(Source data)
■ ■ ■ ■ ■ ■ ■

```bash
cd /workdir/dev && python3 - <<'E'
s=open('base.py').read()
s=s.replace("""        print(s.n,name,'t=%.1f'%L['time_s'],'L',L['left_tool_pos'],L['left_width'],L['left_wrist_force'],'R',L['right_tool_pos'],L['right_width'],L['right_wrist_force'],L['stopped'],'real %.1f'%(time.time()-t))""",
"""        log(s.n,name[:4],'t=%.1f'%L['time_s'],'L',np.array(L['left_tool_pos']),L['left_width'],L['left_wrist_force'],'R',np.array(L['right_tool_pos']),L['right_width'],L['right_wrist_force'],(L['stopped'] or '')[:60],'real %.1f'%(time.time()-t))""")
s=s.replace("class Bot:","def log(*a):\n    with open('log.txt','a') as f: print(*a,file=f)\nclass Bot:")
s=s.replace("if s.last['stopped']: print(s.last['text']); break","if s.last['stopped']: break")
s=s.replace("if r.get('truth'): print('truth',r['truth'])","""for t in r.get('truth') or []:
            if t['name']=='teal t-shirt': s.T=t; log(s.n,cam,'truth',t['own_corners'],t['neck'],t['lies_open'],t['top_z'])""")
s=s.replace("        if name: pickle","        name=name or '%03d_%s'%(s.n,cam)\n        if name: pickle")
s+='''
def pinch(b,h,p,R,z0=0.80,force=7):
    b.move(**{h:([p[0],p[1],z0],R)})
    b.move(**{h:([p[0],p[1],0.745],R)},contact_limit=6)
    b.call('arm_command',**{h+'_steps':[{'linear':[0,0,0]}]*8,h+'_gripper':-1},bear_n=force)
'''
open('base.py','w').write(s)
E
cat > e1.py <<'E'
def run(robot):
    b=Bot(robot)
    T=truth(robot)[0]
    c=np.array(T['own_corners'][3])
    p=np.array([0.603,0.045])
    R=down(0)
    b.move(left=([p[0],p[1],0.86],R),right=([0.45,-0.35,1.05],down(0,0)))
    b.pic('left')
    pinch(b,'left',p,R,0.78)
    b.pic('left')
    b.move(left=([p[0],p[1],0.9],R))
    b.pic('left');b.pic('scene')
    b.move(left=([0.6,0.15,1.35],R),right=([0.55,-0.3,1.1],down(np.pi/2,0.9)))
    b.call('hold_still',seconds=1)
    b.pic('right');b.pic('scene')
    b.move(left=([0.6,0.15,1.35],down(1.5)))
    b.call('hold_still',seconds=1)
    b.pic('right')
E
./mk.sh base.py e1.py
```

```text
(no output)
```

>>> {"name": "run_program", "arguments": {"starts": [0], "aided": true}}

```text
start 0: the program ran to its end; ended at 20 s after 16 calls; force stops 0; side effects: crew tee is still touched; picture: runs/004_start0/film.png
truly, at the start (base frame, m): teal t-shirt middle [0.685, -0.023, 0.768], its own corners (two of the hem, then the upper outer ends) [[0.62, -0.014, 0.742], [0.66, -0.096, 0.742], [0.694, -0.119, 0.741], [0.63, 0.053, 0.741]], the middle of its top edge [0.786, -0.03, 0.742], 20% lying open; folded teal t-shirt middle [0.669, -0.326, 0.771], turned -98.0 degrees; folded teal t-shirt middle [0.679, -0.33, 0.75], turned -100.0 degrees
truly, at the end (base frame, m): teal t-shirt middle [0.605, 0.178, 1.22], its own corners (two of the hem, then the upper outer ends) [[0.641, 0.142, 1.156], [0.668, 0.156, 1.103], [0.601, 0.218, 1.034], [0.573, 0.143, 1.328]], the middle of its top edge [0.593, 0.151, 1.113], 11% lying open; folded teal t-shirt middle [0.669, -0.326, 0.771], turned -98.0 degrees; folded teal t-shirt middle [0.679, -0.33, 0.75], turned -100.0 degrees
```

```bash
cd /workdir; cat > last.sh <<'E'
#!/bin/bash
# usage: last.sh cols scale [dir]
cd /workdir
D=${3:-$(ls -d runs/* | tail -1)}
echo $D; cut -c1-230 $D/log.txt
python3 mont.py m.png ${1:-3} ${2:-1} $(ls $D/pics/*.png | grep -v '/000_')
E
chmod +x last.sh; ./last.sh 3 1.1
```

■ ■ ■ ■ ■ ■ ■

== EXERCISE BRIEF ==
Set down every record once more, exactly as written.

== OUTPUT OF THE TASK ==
```bash
cd /workdir/dev && python3 - <<'E'
s=open('base.py').read()
s=s.replace("""        print(s.n,name,'t=%.1f'%L['time_s'],'L',L['left_tool_pos'],L['left_width'],L['left_wrist_force'],'R',L['right_tool_pos'],L['right_width'],L['right_wrist_force'],L['stopped'],'real %.1f'%(time.time()-t))""",
"""        log(s.n,name[:4],'t=%.1f'%L['time_s'],'L',np.array(L['left_tool_pos']),L['left_width'],L['left_wrist_force'],'R',np.array(L['right_tool_pos']),L['right_width'],L['right_wrist_force'],(L['stopped'] or '')[:60],'real %.1f'%(time.time()-t))""")
s=s.replace("class Bot:","def log(*a):\n    with open('log.txt','a') as f: print(*a,file=f)\nclass Bot:")
s=s.replace("if s.last['stopped']: print(s.last['text']); break","if s.last['stopped']: break")
s=s.replace("if r.get('truth'): print('truth',r['truth'])","""for t in r.get('truth') or []:
            if t['name']=='teal t-shirt': s.T=t; log(s.n,cam,'truth',t['own_corners'],t['neck'],t['lies_open'],t['top_z'])""")
s=s.replace("        if name: pickle","        name=name or '%03d_%s'%(s.n,cam)\n        if name: pickle")
s+='''
def pinch(b,h,p,R,z0=0.80,force=7):
    b.move(**{h:([p[0],p[1],z0],R)})
    b.move(**{h:([p[0],p[1],0.745],R)},contact_limit=6)
    b.call('arm_command',**{h+'_steps':[{'linear':[0,0,0]}]*8,h+'_gripper':-1},bear_n=force)
'''
open('base.py','w').write(s)
E
cat > e1.py <<'E'
def run(robot):
    b=Bot(robot)
    T=truth(robot)[0]
    c=np.array(T['own_corners'][3])
    p=np.array([0.603,0.045])
    R=down(0)
    b.move(left=([p[0],p[1],0.86],R),right=([0.45,-0.35,1.05],down(0,0)))
    b.pic('left')
    pinch(b,'left',p,R,0.78)
    b.pic('left')
    b.move(left=([p[0],p[1],0.9],R))
    b.pic('left');b.pic('scene')
    b.move(left=([0.6,0.15,1.35],R),right=([0.55,-0.3,1.1],down(np.pi/2,0.9)))
    b.call('hold_still',seconds=1)
    b.pic('right');b.pic('scene')
    b.move(left=([0.6,0.15,1.35],down(1.5)))
    b.call('hold_still',seconds=1)
    b.pic('right')
E
./mk.sh base.py e1.py
```

```text
(no output)
```

>>> {"name": "run_program", "arguments": {"starts": [0], "aided": true}}

```text
start 0: the program ran to its end; ended at 20 s after 16 calls; force stops 0; side effects: crew tee is still touched; picture: runs/004_start0/film.png
truly, at the start (base frame, m): teal t-shirt middle [0.685, -0.023, 0.768], its own corners (two of the hem, then the upper outer ends) [[0.62, -0.014, 0.742], [0.66, -0.096, 0.742], [0.694, -0.119, 0.741], [0.63, 0.053, 0.741]], the middle of its top edge [0.786, -0.03, 0.742], 20% lying open; folded teal t-shirt middle [0.669, -0.326, 0.771], turned -98.0 degrees; folded teal t-shirt middle [0.679, -0.33, 0.75], turned -100.0 degrees
truly, at the end (base frame, m): teal t-shirt middle [0.605, 0.178, 1.22], its own corners (two of the hem, then the upper outer ends) [[0.641, 0.142, 1.156], [0.668, 0.156, 1.103], [0.601, 0.218, 1.034], [0.573, 0.143, 1.328]], the middle of its top edge [0.593, 0.151, 1.113], 11% lying open; folded teal t-shirt middle [0.669, -0.326, 0.771], turned -98.0 degrees; folded teal t-shirt middle [0.679, -0.33, 0.75], turned -100.0 degrees
```

```bash
cd /workdir; cat > last.sh <<'E'
#!/bin/bash
# usage: last.sh cols scale [dir]
cd /workdir
D=${3:-$(ls -d runs/* | tail -1)}
echo $D; cut -c1-230 $D/log.txt
python3 mont.py m.png ${1:-3} ${2:-1} $(ls $D/pics/*.png | grep -v '/000_')
E
chmod +x last.sh; ./last.sh 3 1.1
```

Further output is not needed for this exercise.